Последние слова, произнесённые на выдохе, криком отозвались у Пашуты в ушах. Он подумал, что после такого трудного разговора Олег Трофимович вряд ли захочет его когда-нибудь видеть. Так бывает, он знал по себе. Кому невзначай откроешься незащищённым нутром, того лучше бы на свете не было.
— Всё образуется, Олег Трофимович. С детями всегда большие хлопоты. А потом наладится.
— Уже наладилось, — равнодушно заметил Дамшилов и тут же засобирался, заторопился. Схлынула волна откровения, пора было обоим возвращаться на круги своя. Только — увы! — Пашутин круг замыкался как раз там, куда спешил Олег Трофимович.

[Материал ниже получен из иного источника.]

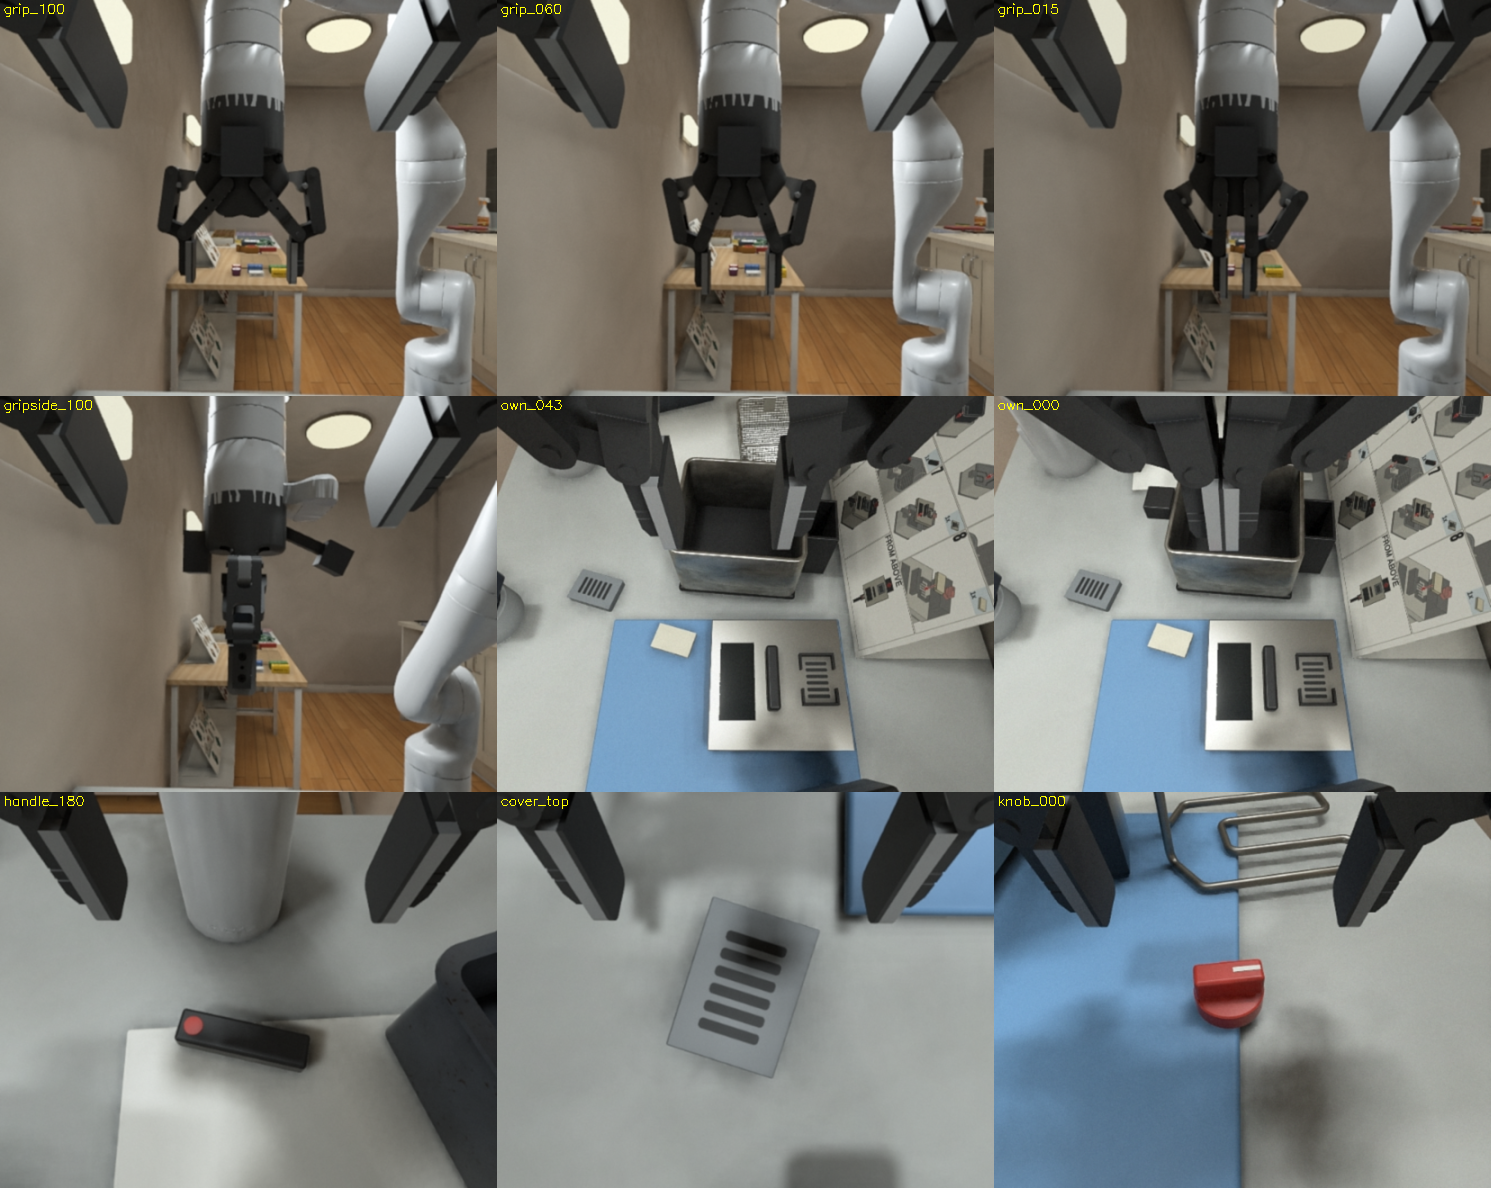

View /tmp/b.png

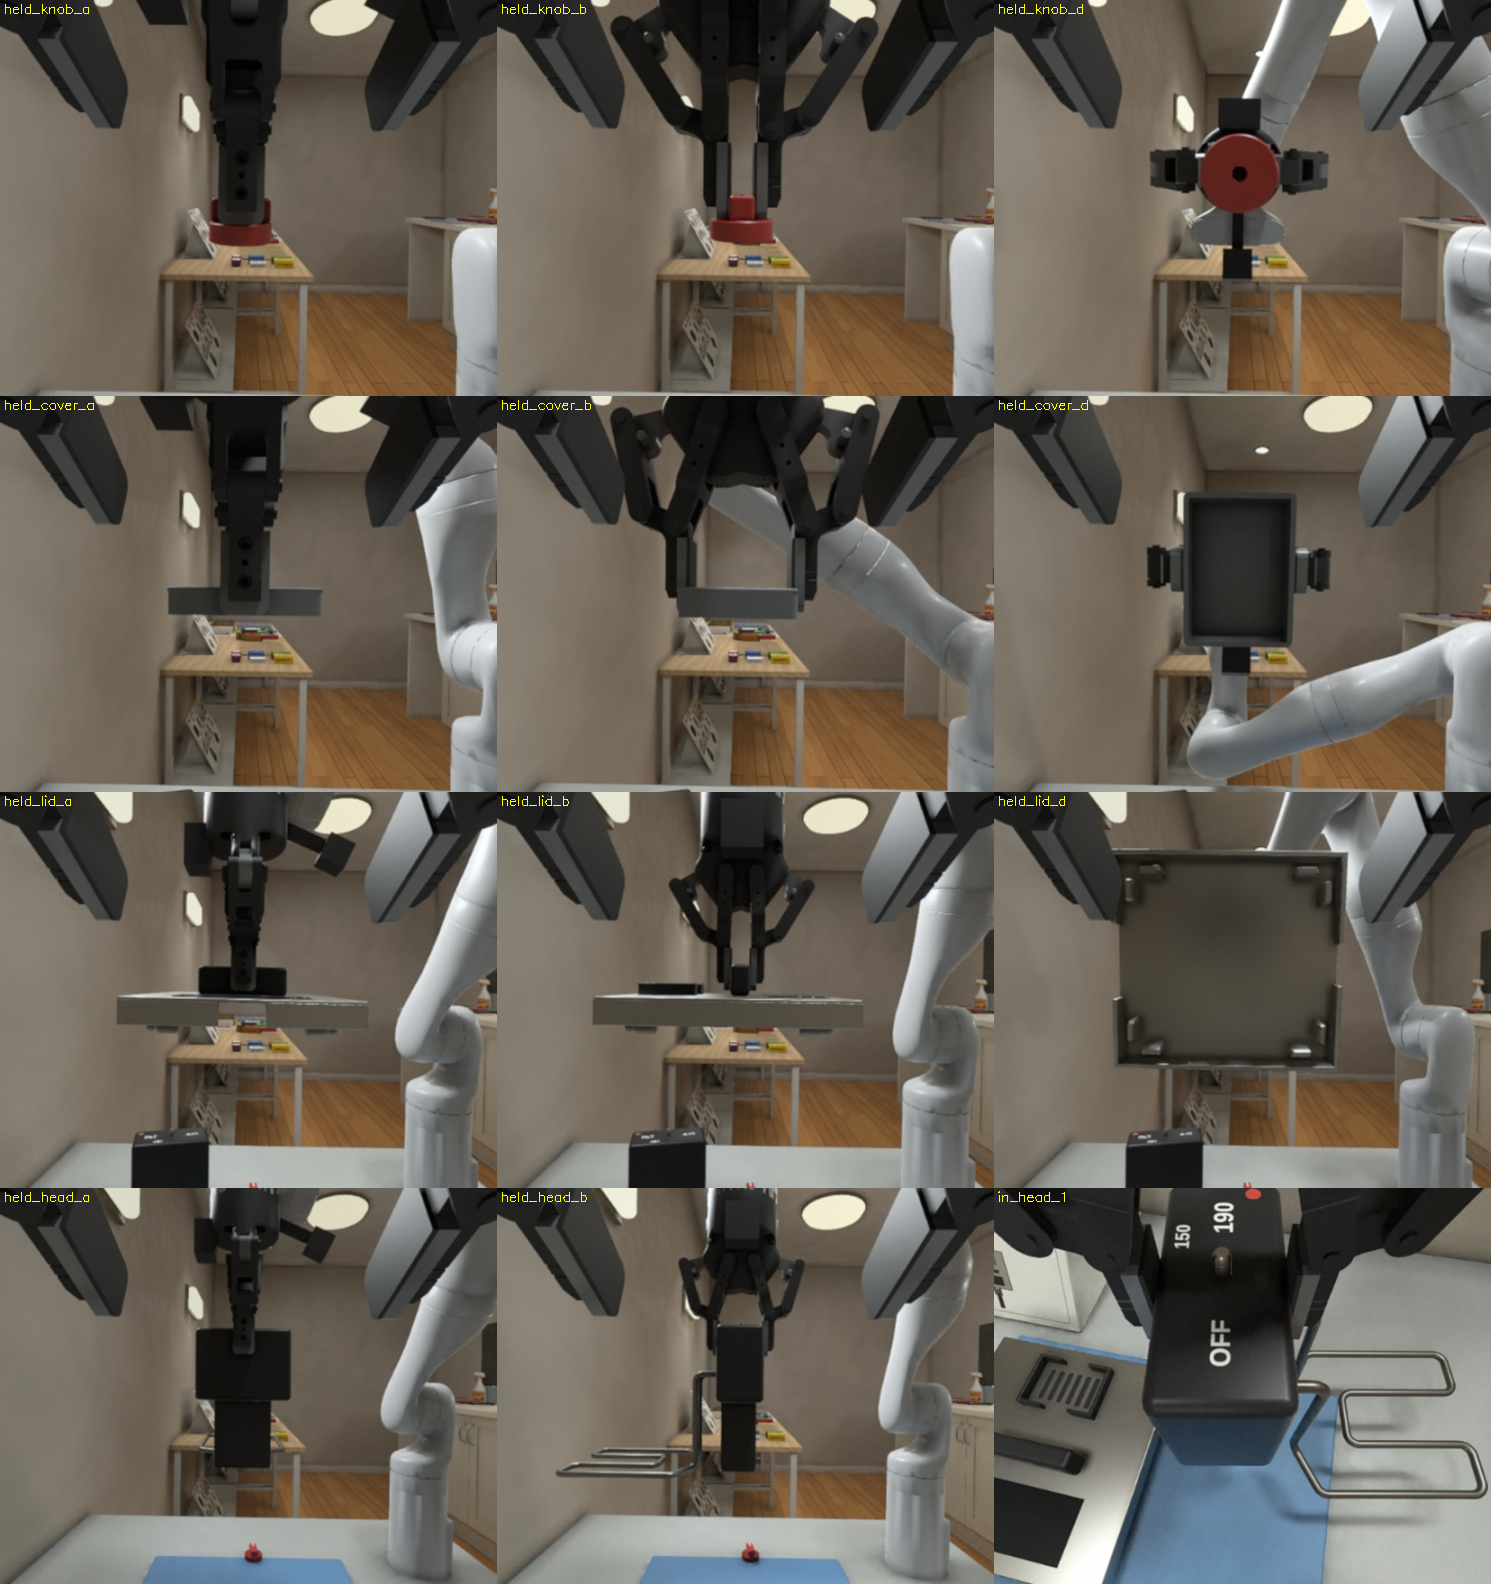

— Вы бы адресок оставили, я занесу ленту. Завтра занесу.
— Не стоит затрудняться, впрочем… — Он назвал дом и квартиру. Молчком выдвинулся из комнаты, пропал. Пашута не догадался его проводить. Номер Вариной квартиры горел в башке, как тавро. Глядя на разорённый стол, на недопитую бутылку, Пашута ни о чём не думал, словно растворился всеми клеточками в вечерней тишине, словно несло его в утлой лодчонке по тёмной реке и нигде не было видно берегов.
— Я утомился ждать тебя, Улен, сын удачи, — такими словами встретил его Невзор. В старом, с седыми волосами, полуослепшем человеке трудно было признать могучего и мудрого вождя, но Улена давно не обманывали роковые приметы времени. Тлеющий под пеплом уголёк иногда хранит больше жизни, чем гибельный лесной пожар.
— Млаву увели в полон… Но она жива. Это всё, что я знаю о ней…
Улен склонил голову в знак того, что принял известие как должно. Торопиться им было некуда. Перед ними угощение — просяные лепёшки, нарезанное большими кусками копчёное мясо кабана, кувшин с терпким травяным питьём. Тлела лучина в плошке. Тёплый ночной ветерок всплесками накатывал на плетёные стены хижины. Так можно просидеть хоть вечность, коли есть о чём говорить.